Comparatives and Superlatives in Creative Writing

Generally we play by the rules of grammar in creative writing because readers will be put-off or confused by our failure to abide. Grammar is the fabric of the language. There is no English without English grammar. Even a nonsense poem like Lews Carroll’s Jabberwocky is grammatical, even though it deploys many invented words.

But some grammar rules are more rigid than others. In “John hit him,” “him” must be someone other than John. “The house blue” is not grammatical because English sentences cannot omit verbs of being. We might try to parse it as a phrase, “The blue house,” but word order prohibits that reading, just as it prohibits reading “The book read Jill” as Jill reading a book.

Some sentences, so-called garden path sentences, are grammatical only when parsed properly: “The old man the boat” seems like nonsense until we construe “The old” as the subject and “man” as the verb. Then it makes perfect sense.

Comparatives (e.g. happier, bluer, better, more thankful) and superlatives (e.g. happiest, bluest, best, most thankful) are an interesting class because we form them in two ways, comparatives with -er/more and superlatives with -est/most. There are rules for when to use each construction and breaking those rules is improper grammar, but flouting them does not confuse readers. “Mysteriousest” is ridiculous, but we know what it means.

Typically ungrammatical usage will make readers pause; bad grammar works much like paradox. Consider when Lewis Carroll puts “Curiouser and curiouser!” in the mouth of Alice. We’d perceive the humor in this interjection even if he hadn’t added the aside, “she was so much surprised, that for the moment she quite forgot how to speak good English.” (It seems that Lady Grammar is such a harsh taskmistress that even a writer as wily as Carroll felt the need to explain himself!).

Flexibilities run deeper. “Cleverer” is bad grammar, but it’s, well, cleverer than “more clever,” which is grammatical. Here proper grammar is seems uptight.

Consider this sentence from one my stories: “He knew all there is to know from the most clandestine kiss between lovers in the heaven of fragrances to the mewling of the wretchedest demon in the bottommost hell.” “Wretchedest” is bad grammar (although not so bad as “mysteriousest”), but the sentence already has two instance of “most” (including “bottommost”), so “most wretched” is too much.

To this poet’s ear, “most wretched” feels like a one-two punch to the reader–two emphasized syllables in a row.
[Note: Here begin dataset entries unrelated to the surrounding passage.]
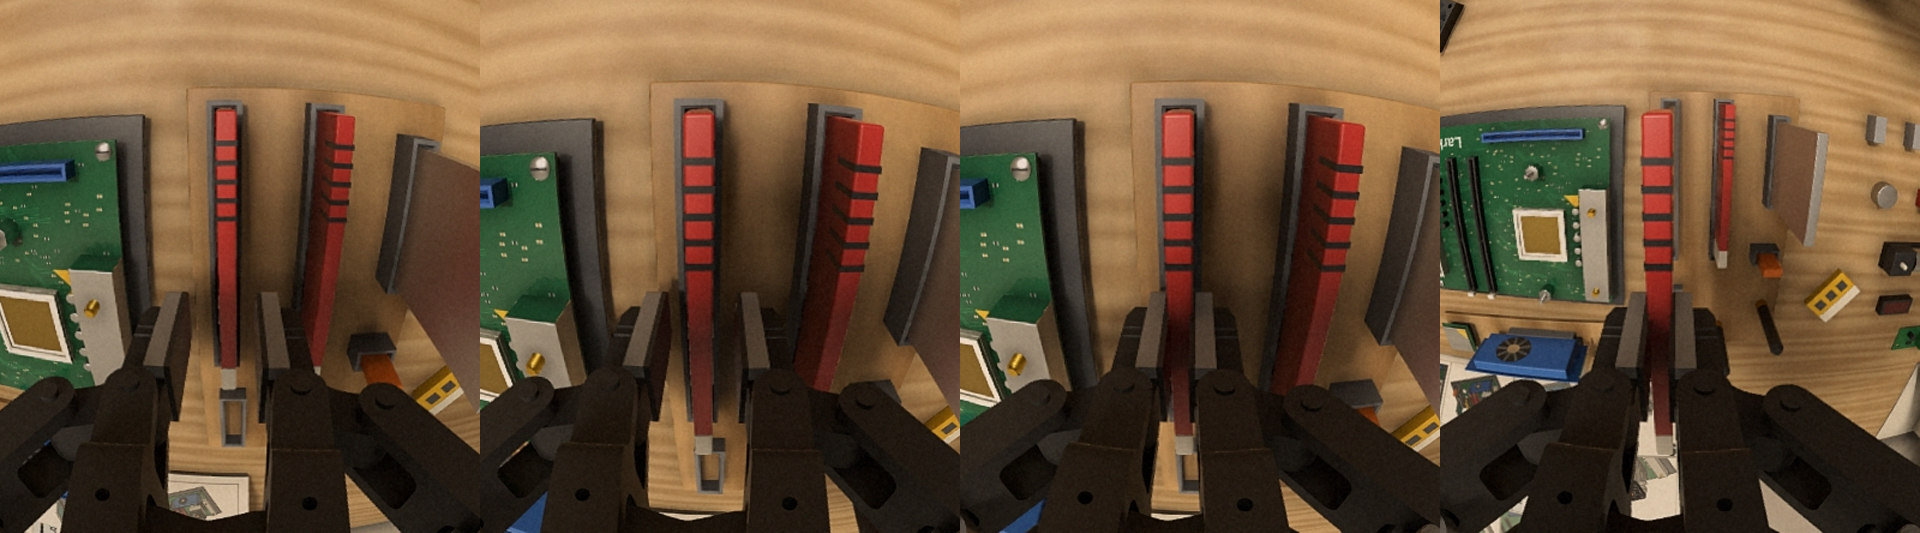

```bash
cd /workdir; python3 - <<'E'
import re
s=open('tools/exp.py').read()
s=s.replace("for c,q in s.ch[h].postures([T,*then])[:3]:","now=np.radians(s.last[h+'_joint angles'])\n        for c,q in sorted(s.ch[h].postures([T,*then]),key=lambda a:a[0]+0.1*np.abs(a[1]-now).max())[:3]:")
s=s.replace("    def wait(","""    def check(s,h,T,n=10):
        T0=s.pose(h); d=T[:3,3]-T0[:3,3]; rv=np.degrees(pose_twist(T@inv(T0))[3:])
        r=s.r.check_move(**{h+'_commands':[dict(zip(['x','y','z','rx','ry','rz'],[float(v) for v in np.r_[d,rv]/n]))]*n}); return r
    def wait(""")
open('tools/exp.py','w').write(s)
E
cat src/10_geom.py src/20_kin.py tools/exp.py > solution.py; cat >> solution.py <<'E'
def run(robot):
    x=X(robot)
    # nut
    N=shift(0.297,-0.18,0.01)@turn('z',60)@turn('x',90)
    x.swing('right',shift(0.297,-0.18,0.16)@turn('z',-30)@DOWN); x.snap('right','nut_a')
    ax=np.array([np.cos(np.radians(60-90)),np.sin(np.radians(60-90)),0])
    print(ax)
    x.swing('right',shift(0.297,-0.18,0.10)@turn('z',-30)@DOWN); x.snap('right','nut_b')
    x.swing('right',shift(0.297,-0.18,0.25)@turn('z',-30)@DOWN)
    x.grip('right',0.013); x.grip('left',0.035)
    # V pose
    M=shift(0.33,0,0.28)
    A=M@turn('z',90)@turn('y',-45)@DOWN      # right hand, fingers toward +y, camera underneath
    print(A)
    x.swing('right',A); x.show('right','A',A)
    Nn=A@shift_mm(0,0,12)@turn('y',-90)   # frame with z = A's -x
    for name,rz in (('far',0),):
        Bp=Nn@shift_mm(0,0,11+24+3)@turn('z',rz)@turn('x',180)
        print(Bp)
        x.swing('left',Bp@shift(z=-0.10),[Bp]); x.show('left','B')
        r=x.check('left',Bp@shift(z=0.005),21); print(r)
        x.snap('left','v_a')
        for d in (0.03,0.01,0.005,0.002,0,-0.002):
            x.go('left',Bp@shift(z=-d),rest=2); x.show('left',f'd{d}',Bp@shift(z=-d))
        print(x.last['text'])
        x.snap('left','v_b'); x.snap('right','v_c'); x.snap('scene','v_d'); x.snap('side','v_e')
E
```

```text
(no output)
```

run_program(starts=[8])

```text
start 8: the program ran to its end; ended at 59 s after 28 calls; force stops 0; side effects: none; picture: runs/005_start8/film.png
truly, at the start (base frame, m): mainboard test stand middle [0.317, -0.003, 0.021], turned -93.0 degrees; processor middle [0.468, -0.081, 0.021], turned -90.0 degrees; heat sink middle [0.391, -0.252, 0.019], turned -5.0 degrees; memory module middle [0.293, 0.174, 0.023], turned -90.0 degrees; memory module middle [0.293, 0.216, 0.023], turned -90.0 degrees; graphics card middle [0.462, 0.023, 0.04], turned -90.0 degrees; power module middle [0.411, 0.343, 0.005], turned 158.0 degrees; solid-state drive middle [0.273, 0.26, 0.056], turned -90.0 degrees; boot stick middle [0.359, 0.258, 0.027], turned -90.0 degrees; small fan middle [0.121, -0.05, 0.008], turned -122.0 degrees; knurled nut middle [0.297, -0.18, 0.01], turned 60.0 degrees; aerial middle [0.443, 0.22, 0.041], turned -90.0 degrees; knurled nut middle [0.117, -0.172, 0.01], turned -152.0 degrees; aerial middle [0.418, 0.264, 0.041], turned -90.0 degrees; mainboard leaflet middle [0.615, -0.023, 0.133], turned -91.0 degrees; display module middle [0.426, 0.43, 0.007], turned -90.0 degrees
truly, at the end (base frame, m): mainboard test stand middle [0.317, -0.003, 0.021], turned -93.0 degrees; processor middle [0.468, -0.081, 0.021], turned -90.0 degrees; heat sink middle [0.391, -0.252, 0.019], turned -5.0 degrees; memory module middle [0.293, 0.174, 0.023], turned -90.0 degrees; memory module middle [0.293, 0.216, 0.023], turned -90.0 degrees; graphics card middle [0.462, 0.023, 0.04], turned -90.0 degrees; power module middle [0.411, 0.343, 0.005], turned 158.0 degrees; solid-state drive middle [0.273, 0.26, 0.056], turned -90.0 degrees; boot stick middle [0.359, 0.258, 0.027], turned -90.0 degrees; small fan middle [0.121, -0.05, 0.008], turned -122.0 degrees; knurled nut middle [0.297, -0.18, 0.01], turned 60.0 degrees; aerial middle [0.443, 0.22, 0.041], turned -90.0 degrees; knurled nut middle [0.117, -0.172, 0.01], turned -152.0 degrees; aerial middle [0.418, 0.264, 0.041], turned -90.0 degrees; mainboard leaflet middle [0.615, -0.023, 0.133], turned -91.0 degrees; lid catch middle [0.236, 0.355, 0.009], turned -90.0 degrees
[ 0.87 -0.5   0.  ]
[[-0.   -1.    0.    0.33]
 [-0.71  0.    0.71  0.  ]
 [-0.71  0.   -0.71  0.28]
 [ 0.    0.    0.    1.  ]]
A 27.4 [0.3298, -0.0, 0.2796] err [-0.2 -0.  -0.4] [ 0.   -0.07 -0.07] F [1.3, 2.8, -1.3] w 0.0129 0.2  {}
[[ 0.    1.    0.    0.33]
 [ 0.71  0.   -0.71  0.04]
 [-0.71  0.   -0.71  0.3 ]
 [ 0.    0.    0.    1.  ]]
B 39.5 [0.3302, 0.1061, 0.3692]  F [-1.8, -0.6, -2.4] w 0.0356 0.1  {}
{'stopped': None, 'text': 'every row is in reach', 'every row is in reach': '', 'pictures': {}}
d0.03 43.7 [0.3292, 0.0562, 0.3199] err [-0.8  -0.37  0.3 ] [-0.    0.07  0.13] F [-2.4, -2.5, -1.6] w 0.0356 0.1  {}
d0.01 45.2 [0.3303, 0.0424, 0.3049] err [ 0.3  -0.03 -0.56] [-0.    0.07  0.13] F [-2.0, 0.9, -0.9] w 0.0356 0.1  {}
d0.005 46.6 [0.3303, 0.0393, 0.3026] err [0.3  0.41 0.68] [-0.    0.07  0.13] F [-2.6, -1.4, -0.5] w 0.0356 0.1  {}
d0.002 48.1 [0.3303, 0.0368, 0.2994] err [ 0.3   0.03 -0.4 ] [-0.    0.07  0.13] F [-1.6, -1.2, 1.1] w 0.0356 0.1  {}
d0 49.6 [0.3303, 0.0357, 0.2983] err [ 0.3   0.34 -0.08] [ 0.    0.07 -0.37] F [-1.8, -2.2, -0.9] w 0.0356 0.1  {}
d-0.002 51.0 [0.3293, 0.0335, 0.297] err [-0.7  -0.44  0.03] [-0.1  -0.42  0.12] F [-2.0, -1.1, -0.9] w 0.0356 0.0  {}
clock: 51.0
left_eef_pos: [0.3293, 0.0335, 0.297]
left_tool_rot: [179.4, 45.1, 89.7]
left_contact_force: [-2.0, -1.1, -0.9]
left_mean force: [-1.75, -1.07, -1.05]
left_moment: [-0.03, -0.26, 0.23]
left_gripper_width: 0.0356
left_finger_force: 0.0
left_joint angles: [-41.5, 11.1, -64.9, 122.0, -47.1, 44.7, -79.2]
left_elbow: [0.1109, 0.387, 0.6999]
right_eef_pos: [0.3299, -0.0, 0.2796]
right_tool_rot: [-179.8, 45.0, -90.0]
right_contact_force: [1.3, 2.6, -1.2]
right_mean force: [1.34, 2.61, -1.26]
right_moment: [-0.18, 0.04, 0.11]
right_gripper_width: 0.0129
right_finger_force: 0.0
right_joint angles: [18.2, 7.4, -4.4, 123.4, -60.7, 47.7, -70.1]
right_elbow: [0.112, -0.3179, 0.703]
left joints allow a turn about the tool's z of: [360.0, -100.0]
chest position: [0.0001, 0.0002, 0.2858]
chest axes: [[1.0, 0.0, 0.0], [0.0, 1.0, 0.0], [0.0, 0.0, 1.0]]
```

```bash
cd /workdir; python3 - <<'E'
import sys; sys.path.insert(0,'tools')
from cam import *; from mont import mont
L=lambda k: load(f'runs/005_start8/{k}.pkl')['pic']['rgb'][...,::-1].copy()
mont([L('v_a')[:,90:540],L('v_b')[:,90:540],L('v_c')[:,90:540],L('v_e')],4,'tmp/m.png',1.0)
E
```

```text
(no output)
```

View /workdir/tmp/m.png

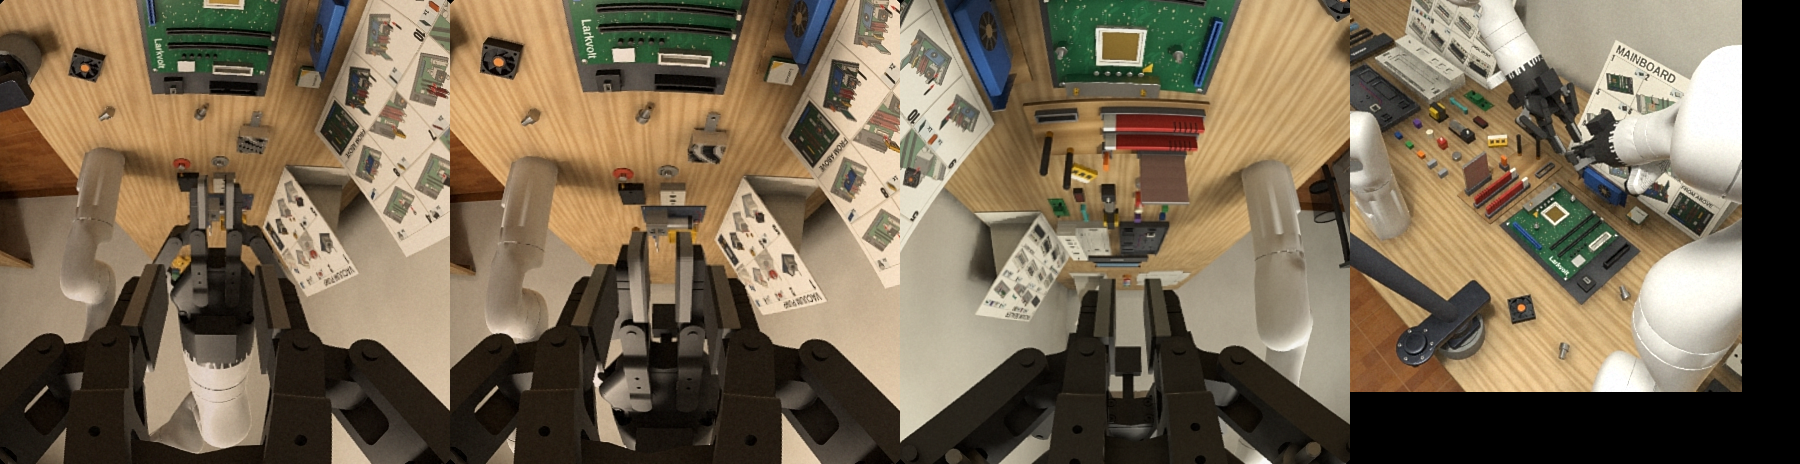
The cadence of the sentence is lost. “Most wretched” would be like H.P. Lovecraft writing the first line of his oft-quoted couplet as “That is not dead which can eternally lie.” “Eternally” is better grammar, but the sentence stumbles.

In Sanskrit poetry, grammar is frequently disregarded or words are added for no other reason than to preserve poetic meter. According to lore, Sanskrit poets are tortured in hell by the unmetrical syllables they wrote in life. A strange notion, but I get where they’re coming from.

Compare “greener, more real, more alive” to “greener, realer, more alive” to “more green, more real, more alive.” The former is widely considered proper grammar because “realer” is uncommon usage (even though “real” is just one syllable). But the latter two formulations are more felicitous. The middle case, has forward motion; emphasis lands at the end. The last is stately; emphasis lands on the successive “more.” For all its grammar “more real” in the first case strikes this writer as another one-two punch. It reads like pandering to Lady Grammar.